Understanding COB vs HID

Olive Drab Green

Well-Known Member
Watts and electrical energy is a form of input. It’s what the light uses, not the plant. The photons are the output energy.

The reason a 200-250w COB will perform like a 600w HPS is because HIDs are incandescent, meaning they use heat to create light by design. Everyone should easily recognize that heating an element up consumes and wastes quite a bit of electricity. It’s why we are switching from normal enhanced incandescent house lights to LED lights. COBs use electroluminescence, whereby a current is passed over/through a phosphor chip creating light in a spectrum correlated to the elements in the chip face. This is how COBs can put out the power of HIDs with less than half the wattage and minimal heat without breaking the Four Laws of Thermodynamics.

Are we all in agreement with this information?
 

nfhiggs

Well-Known Member
Watts and electrical energy is a form of input. It’s what the light uses, not the plant. The photons are the output energy.

The reason a 200-250w COB will perform like a 600w HPS is because HIDs are incandescent, meaning they use heat to create light by design. Everyone should easily recognize that heating an element up consumes and wastes quite a bit of electricity. It’s why we are switching from normal enhanced incandescent house lights to LED lights. COBs use electroluminescence, whereby a current is passed over/through a phosphor chip creating light in a spectrum correlated to the elements in the chip face. This is how COBs can put out the power of HIDs with less than half the wattage and minimal heat without breaking the Four Laws of Thermodynamics.
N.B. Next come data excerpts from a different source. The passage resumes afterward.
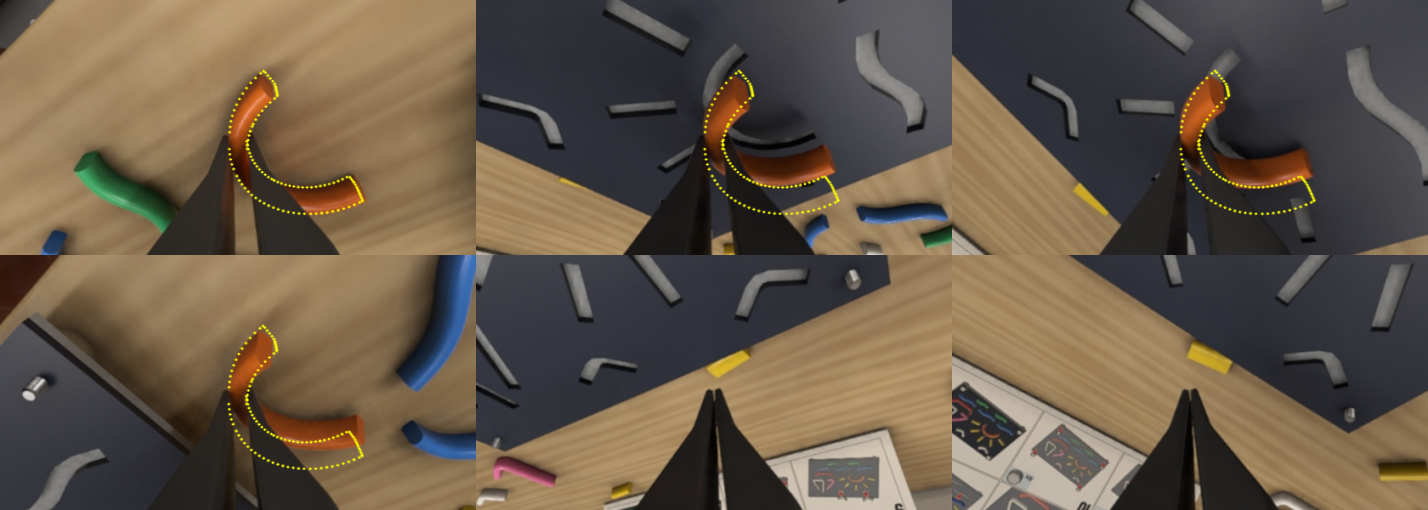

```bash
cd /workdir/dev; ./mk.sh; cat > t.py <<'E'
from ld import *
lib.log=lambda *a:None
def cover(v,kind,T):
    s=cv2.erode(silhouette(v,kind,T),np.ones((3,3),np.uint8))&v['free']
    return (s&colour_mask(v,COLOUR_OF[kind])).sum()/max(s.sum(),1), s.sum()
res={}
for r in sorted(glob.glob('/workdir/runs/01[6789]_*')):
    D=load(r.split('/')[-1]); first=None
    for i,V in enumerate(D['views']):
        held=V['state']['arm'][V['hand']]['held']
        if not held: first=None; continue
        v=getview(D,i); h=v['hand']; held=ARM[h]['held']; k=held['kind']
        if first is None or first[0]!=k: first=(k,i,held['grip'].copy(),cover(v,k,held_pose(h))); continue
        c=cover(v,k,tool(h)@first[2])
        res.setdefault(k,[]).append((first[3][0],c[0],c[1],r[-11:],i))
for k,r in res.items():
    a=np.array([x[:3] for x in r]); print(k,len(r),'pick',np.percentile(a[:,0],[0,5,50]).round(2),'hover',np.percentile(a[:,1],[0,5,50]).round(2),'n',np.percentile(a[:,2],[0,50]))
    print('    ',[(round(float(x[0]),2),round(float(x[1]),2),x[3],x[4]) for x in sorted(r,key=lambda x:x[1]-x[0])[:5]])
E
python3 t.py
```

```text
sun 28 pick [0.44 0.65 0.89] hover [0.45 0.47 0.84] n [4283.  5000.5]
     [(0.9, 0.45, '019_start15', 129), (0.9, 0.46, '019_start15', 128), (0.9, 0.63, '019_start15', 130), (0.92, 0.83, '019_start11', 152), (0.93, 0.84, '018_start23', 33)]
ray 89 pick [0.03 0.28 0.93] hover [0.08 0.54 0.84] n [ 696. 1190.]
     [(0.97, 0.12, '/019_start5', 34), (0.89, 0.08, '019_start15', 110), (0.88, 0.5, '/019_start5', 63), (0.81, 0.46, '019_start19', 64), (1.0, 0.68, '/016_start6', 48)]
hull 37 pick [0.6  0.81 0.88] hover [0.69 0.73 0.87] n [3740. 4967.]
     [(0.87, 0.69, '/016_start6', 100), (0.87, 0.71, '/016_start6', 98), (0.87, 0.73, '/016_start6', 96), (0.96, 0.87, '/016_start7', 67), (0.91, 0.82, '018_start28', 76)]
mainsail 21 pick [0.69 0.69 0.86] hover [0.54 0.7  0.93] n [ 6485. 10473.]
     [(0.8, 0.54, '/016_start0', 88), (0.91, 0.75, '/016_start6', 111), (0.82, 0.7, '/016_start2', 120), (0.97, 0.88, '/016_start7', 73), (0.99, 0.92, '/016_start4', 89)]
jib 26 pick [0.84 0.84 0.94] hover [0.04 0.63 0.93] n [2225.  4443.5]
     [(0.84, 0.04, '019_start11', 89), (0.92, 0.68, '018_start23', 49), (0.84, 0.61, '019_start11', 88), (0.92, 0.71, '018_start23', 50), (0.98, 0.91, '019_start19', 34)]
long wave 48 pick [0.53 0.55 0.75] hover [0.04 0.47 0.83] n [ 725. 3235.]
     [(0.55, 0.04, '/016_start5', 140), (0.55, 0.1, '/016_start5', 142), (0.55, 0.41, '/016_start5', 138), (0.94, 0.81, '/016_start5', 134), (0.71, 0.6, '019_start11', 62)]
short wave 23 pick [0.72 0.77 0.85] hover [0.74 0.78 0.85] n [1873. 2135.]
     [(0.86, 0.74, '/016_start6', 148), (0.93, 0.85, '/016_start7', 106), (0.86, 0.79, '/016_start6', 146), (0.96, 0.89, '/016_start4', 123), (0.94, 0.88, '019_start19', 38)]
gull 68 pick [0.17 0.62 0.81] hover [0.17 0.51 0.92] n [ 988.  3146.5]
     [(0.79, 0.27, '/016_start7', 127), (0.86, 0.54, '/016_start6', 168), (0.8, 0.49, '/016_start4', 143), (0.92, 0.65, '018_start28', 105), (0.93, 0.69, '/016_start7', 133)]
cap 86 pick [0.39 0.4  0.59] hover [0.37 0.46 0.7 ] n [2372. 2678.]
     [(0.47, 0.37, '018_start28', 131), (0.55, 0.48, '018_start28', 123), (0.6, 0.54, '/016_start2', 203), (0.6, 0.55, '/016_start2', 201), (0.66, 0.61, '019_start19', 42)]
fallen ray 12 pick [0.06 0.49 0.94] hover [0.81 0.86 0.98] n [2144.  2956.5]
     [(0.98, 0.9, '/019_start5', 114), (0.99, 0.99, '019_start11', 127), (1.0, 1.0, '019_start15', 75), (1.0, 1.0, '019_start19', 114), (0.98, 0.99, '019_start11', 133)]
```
Are we all in agreement with this information?
HIDs are not incandescent. HIDs are electric arc lights. They discharge an electric arc through a gas, that ionizes and emits light. They do not have a "heating element". They are actually more closely related to fluorescent lights than incandescent lights.

LEDs pass current through a semi-conductor PN junction, which emits light at around 465 nm into a semi-transparent phosphor coating, which shifts the frequency of the photons, spreading the spectrum out.

HID lights are 100 to 150 l/w efficient. LEDs are anywhere from 90 to 210 l/w efficient. Flouro is something like 40-60, and incandescent is 10-20.
 

Olive Drab Green

Well-Known Member
that post means nothing to me.

what are *you* talking about? if those are PPFD numbers they are meaningless without the area over which they are applied. ill listen to your argument if you can back it up. Otherwise i have to assume you are a victim of clever marketing
PPFD typically refers to a square meter.
 

Olive Drab Green

Well-Known Member
sounds like you are assuming a spot reading of 1013 umol/m/s^2 from your 200W light means that is applicable over a square meter which isnt the case
most LEDs are at best 40% more efficient than HPS. thats just reality from many many different approaches of measurement
It isn’t a spot reading. 1 of my Cree CXB3590s (36v @ 2150mA) was about 860 PPFD in an 18x18. The Vero29C from Tasty at 1670mA was 920 in an 18x18. Those were under 100w each and I had 3. Now I’m using 2 Vero29Cs at 200w.
 

CobKits

Well-Known Member
It isn’t a spot reading. 1 of my Cree CXB3590s (36v @ 2150mA) was about 860 PPFD in an 18x18. The Vero29C from Tasty at 1670mA was 920 in an 18x18. Those were under 100w each and I had 3. Now I’m using 2 Vero29Cs at 200w.
thats fine. your small areas dont extrapolate to a square meter. yous need 5 of each of those rigs to uniformly cover a square meter and extrapolate approximate ppf numbers to compare technologies
 

CobKits

Well-Known Member
It isn’t a spot reading. 1 of my Cree CXB3590s (36v @ 2150mA) was about 860 PPFD in an 18x18.
oh and it is a spot reading by definition.

get the math under your belt and we can talk about your pretty buds which could be very easily grown in an 18x18 space with 150W of HPS. 250-400W of HID would be way too much for that space
 

Olive Drab Green

Well-Known Member
thats fine. your small areas dont extrapolate to a square meter. yous need 5 of each of those rigs to uniformly cover a square meter and extrapolate approximate ppf numbers to compare technologies
I definitely don’t need anything at all. Like I said, 2 4-foot tall plants in a 4x2.
 

Olive Drab Green

Well-Known Member
oh and it is a spot reading by definition.

get the math under your belt and we can talk about your pretty buds which could be very easily grown in an 18x18 space with 150W of HPS
Bullshit. No way. 150w in an 18x18? You should close shop if you seriously believe that.